Таня вытерла личико и ручки дочери махровым полотенцем. Девочка вертелась, фыркала и пыталась вырваться.
– Это надолго, Фелек. Кому мы её только ни показывали! Все говорят в один голос: реактивная депрессия. Конечно, она в жизни ни дня не работала, жила припеваючи. И вдруг папу забрали, до милиции не довезли. Грузовик в РАФ врезался, и почти всех там – всмятку. Один из ментов инвалидом остался – маму родную не узнаёт.
Татьяна впервые так откровенно говорила с Феликсом о прошлом своей семьи.

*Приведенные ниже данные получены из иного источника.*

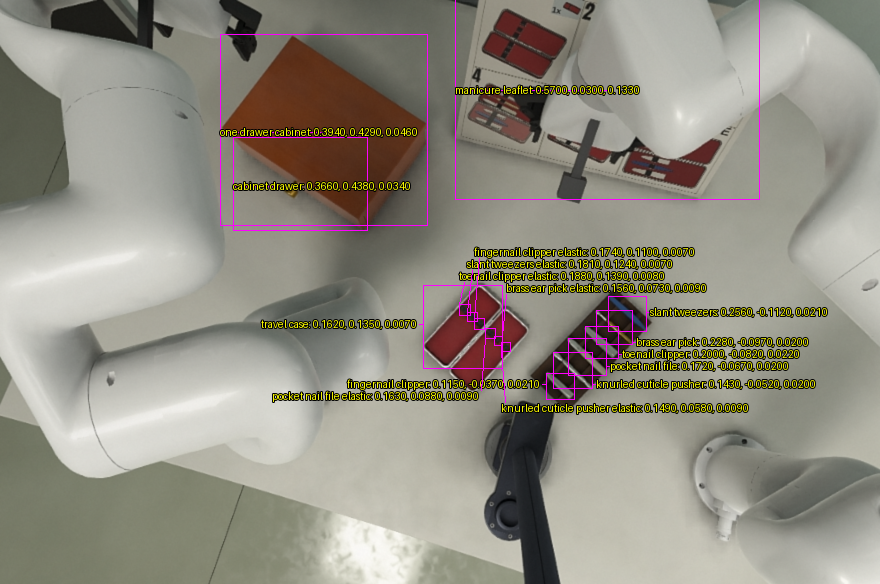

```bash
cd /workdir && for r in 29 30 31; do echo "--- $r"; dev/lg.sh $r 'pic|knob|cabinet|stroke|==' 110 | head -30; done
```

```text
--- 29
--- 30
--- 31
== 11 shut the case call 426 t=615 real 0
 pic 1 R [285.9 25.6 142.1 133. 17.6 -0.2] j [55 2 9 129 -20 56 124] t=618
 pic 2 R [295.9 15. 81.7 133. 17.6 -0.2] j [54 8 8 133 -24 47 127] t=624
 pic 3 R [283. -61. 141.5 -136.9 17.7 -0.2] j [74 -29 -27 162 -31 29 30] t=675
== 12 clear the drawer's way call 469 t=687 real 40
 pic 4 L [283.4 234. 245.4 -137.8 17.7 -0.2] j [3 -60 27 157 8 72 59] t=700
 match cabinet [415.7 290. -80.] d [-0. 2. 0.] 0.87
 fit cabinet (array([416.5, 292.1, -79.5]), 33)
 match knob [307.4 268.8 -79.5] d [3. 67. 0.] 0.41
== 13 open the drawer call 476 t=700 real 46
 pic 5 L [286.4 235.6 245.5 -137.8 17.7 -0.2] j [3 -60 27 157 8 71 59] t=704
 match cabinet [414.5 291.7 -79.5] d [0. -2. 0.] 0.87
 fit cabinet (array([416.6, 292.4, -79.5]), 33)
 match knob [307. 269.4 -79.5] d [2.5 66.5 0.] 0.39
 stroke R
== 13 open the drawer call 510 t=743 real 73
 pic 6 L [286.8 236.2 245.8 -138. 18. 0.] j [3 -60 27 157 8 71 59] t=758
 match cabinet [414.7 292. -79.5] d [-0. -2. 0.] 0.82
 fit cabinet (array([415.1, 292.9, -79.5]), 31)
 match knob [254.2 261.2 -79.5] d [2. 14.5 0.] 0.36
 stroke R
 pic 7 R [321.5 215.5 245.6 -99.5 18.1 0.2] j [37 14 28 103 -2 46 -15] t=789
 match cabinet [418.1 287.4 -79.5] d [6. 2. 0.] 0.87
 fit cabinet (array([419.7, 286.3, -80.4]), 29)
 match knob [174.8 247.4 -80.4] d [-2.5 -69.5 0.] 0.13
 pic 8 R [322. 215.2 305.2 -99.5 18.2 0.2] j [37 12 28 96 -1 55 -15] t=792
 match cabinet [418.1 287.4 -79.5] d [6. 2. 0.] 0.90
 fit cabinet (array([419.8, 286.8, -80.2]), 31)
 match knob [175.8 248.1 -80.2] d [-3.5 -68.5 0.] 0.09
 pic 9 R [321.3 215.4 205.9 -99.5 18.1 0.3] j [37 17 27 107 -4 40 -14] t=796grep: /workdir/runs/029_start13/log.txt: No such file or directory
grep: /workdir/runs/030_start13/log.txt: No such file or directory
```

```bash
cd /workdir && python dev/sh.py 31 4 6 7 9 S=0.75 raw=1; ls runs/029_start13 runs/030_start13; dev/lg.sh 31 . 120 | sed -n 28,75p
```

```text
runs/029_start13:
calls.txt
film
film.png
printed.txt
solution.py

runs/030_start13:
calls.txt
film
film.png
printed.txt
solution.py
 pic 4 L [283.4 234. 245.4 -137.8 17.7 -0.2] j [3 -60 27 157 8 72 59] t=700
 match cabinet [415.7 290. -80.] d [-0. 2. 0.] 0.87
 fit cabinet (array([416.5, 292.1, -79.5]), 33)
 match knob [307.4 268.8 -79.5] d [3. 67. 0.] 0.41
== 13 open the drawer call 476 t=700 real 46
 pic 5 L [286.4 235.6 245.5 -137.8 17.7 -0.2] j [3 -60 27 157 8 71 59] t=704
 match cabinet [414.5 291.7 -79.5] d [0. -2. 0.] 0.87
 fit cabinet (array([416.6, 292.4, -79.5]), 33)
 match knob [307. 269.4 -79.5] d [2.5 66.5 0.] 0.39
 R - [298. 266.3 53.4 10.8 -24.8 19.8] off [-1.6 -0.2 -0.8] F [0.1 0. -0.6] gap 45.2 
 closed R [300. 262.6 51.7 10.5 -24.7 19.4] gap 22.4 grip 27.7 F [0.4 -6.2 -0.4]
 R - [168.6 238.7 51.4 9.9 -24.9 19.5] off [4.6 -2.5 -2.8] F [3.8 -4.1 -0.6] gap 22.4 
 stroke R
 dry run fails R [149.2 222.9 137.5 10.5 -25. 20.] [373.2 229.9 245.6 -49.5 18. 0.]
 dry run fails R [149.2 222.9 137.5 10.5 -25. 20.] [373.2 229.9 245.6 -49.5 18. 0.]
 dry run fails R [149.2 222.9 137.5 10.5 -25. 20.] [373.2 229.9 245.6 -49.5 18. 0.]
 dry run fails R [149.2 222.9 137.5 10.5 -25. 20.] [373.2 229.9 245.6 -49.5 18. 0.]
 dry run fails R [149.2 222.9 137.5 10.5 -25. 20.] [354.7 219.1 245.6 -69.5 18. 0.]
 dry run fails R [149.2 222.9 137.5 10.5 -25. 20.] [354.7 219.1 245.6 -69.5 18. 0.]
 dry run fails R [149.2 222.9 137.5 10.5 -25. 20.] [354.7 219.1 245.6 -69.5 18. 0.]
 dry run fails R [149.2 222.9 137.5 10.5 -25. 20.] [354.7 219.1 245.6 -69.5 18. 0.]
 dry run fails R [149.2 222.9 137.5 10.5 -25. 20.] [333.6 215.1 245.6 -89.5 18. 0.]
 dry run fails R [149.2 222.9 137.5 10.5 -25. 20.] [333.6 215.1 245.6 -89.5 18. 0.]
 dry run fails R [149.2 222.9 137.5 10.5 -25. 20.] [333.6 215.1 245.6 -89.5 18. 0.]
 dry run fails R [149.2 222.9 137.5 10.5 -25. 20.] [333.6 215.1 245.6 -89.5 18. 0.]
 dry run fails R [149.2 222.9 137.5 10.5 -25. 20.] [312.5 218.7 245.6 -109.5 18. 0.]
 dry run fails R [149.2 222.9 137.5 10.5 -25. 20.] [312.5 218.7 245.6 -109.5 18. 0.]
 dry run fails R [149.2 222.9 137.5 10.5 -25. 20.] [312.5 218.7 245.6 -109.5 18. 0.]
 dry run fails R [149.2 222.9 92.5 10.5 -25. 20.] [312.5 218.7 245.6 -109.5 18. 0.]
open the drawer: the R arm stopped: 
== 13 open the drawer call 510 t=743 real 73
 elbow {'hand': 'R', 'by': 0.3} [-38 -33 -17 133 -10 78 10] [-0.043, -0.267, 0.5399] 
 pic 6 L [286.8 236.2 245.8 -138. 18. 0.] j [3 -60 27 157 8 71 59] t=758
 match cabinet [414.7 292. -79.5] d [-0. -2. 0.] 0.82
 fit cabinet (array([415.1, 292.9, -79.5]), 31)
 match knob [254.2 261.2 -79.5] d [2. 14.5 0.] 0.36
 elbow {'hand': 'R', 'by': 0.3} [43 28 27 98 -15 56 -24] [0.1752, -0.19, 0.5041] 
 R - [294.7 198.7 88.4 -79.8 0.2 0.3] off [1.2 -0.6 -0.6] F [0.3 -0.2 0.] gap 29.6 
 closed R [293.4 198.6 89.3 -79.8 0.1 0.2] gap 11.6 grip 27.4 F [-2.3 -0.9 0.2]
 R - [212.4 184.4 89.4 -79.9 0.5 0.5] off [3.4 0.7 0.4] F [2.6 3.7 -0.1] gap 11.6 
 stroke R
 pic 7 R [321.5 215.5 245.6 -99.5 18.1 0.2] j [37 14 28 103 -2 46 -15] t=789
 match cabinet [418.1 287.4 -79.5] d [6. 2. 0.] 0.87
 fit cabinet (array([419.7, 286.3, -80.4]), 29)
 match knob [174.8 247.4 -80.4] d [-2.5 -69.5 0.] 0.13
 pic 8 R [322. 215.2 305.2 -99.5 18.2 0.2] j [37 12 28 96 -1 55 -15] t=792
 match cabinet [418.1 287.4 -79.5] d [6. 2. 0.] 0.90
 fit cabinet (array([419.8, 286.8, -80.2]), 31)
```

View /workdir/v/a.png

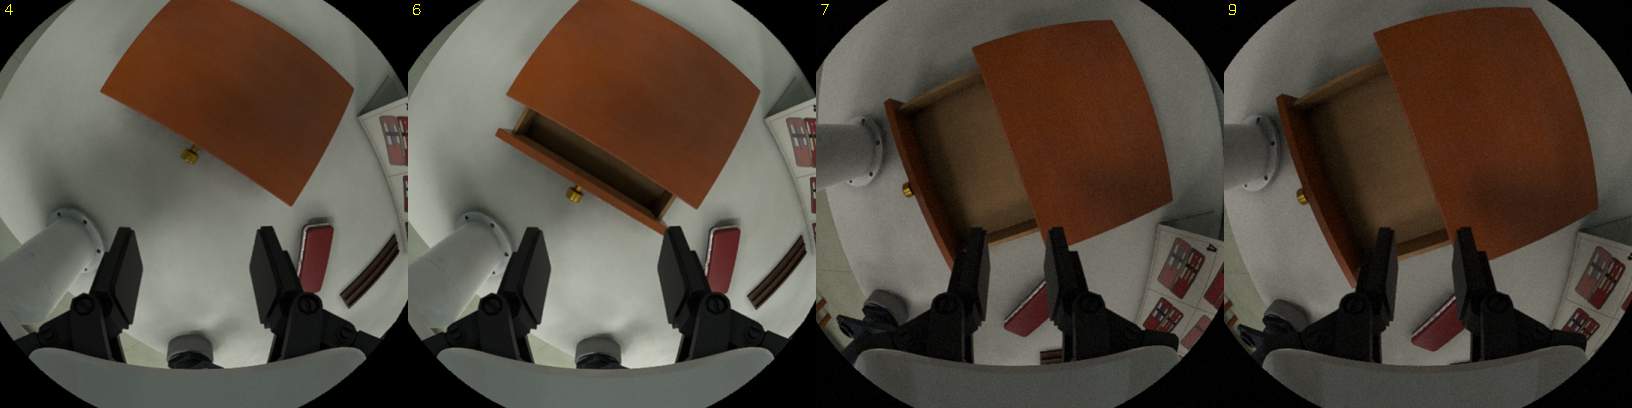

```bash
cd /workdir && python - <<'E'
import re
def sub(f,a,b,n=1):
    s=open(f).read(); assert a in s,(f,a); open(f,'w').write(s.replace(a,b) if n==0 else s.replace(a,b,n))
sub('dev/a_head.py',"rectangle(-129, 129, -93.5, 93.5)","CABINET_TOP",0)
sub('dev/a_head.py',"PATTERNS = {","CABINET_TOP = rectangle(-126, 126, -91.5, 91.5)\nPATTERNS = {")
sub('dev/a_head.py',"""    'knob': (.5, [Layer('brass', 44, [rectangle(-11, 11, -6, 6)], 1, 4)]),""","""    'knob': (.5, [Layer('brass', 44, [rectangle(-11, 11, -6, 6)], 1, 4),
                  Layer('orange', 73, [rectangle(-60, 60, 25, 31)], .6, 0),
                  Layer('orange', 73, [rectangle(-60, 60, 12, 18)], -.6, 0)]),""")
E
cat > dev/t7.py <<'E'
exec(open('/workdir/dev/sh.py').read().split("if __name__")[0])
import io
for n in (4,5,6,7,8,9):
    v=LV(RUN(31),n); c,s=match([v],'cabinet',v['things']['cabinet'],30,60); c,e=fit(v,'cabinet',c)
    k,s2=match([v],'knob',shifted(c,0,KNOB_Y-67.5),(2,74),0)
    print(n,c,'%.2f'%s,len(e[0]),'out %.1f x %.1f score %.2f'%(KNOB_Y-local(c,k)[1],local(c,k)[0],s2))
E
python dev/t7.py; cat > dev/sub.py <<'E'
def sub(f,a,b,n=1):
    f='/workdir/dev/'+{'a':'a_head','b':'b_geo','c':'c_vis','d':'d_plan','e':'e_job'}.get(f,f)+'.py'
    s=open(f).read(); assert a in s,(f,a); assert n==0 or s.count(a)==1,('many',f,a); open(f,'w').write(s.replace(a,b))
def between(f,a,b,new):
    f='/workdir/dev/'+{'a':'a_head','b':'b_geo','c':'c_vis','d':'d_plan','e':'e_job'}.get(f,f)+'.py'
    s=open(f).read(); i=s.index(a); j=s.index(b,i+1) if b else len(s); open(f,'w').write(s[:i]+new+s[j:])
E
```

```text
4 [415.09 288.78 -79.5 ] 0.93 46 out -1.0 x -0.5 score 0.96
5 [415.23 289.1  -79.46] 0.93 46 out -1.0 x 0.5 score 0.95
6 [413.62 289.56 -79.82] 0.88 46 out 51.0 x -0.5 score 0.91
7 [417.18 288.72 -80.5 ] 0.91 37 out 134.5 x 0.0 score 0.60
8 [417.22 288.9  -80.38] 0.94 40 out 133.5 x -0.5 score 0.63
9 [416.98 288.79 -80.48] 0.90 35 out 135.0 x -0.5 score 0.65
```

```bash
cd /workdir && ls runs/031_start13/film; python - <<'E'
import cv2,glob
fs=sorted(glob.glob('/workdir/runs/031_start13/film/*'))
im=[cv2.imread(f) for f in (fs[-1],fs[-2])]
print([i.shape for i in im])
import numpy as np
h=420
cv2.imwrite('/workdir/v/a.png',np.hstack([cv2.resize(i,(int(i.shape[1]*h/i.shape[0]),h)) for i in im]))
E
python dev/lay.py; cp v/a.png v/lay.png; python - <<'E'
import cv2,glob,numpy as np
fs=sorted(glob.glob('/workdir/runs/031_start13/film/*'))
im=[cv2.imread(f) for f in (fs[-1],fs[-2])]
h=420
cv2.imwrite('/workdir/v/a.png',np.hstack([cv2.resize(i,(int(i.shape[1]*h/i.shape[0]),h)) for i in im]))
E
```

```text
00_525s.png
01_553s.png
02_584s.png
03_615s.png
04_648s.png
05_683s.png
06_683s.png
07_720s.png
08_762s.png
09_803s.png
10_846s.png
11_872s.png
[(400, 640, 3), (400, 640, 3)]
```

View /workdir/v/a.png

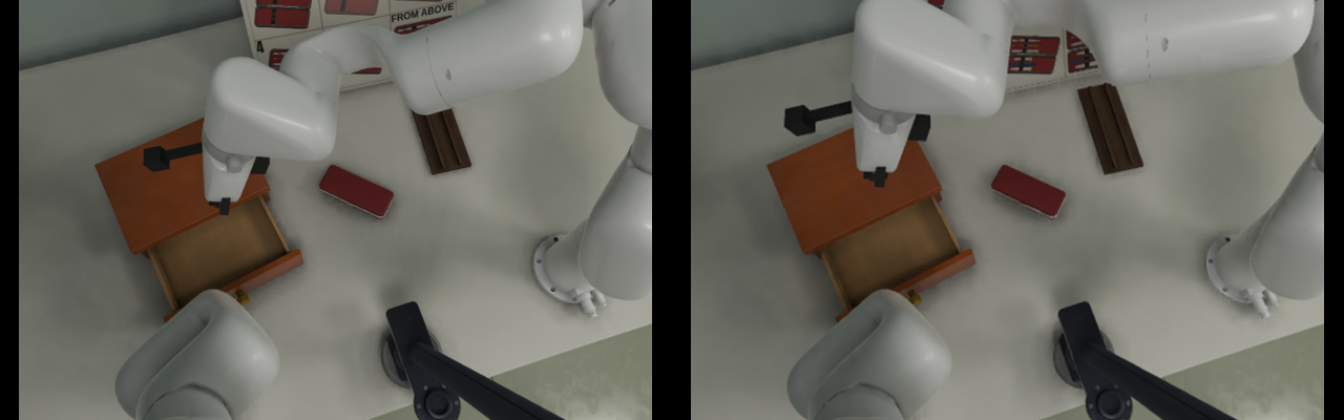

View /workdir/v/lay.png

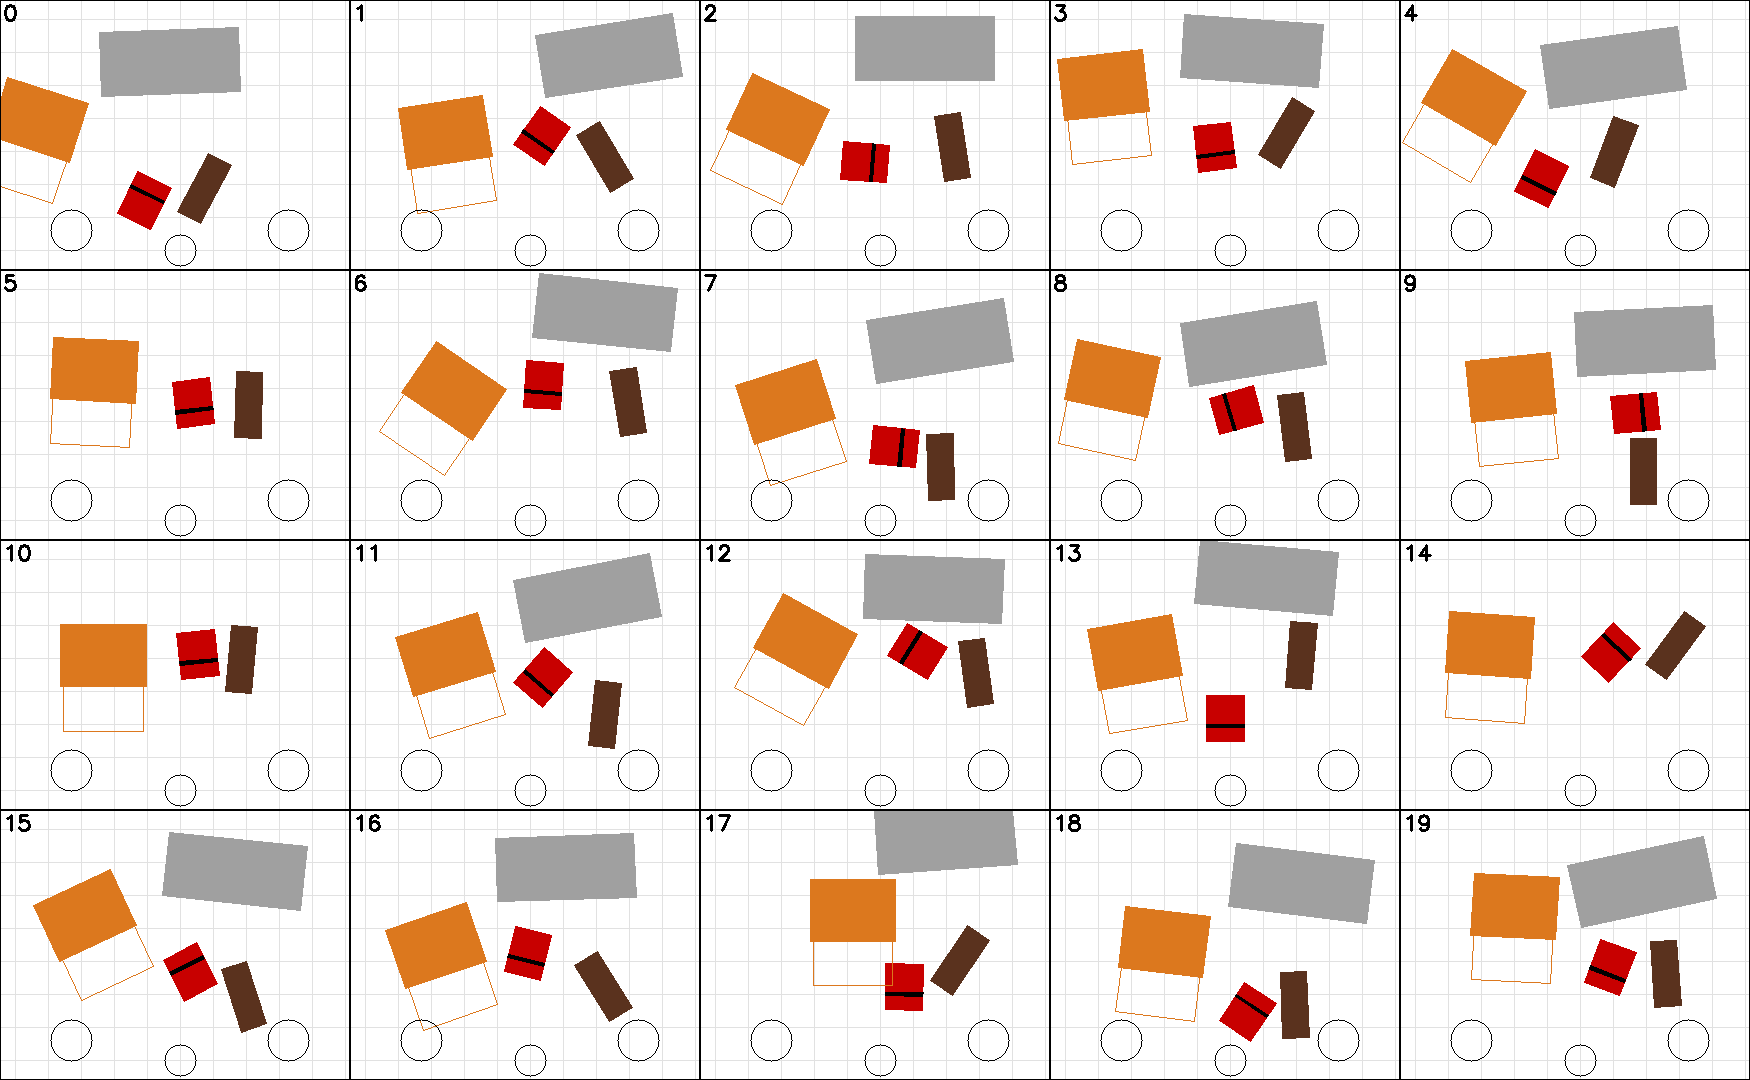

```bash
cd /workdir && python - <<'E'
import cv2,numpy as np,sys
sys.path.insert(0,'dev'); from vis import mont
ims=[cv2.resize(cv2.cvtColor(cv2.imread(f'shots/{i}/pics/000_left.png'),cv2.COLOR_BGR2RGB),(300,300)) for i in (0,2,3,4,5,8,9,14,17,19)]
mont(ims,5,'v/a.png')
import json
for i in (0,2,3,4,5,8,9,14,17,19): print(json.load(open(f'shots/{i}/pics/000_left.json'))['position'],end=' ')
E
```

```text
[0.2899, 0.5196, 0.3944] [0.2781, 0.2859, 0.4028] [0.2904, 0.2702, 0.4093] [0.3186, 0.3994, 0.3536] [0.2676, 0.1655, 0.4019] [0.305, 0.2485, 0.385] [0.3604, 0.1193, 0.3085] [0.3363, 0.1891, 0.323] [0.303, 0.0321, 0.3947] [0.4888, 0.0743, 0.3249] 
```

– Заболеешь тут, понятно. Только мне не легче – разрывайся между мамой и Боженкой! А нанять человека со стороны Митька не даёт, потому что легавые могут своего подсунуть. Ладно, ступай, а я сейчас всё приготовлю.
И Таня открыла стеклянную дверь на веранду.
– Обменялся любезностями с хозяюшкой? – Дмитрий Стеличек встал с кожаного кресла и протянул другу руку.
Непривычно коротко стриженый, Митя сидел и смотрел вдаль, закинув ноги на журнальный столик. Он был в шортах из белой замши и в футболке с аккуратно пришитой чёрной ленточкой. Рольник уже в который раз заметил, что фигура у Мити отменная, хотя никаким спортом он сейчас не занимается. Аэробику племянник Веталя забросил ещё перед арестом, в восемьдесят четвёртом году.
– Как увижу Таню с Боженой, как и хочется жениться вторично.
– Кто ж мешает? – Дмитрий подтянул к себе второе кресло из мягкой серой кожи. – Танька обещала кофе сварить?
На веранде стоял бельгийский гарнитур для холла – кроме кресел, два дивана и этот самый столик. На нём стояла длинная узкая ваза с нарциссами.
– Я ей сам кофе заказал.
Рольник сел в кресло и сцепил на колене длинные пальцы, тоже усыпанные веснушками.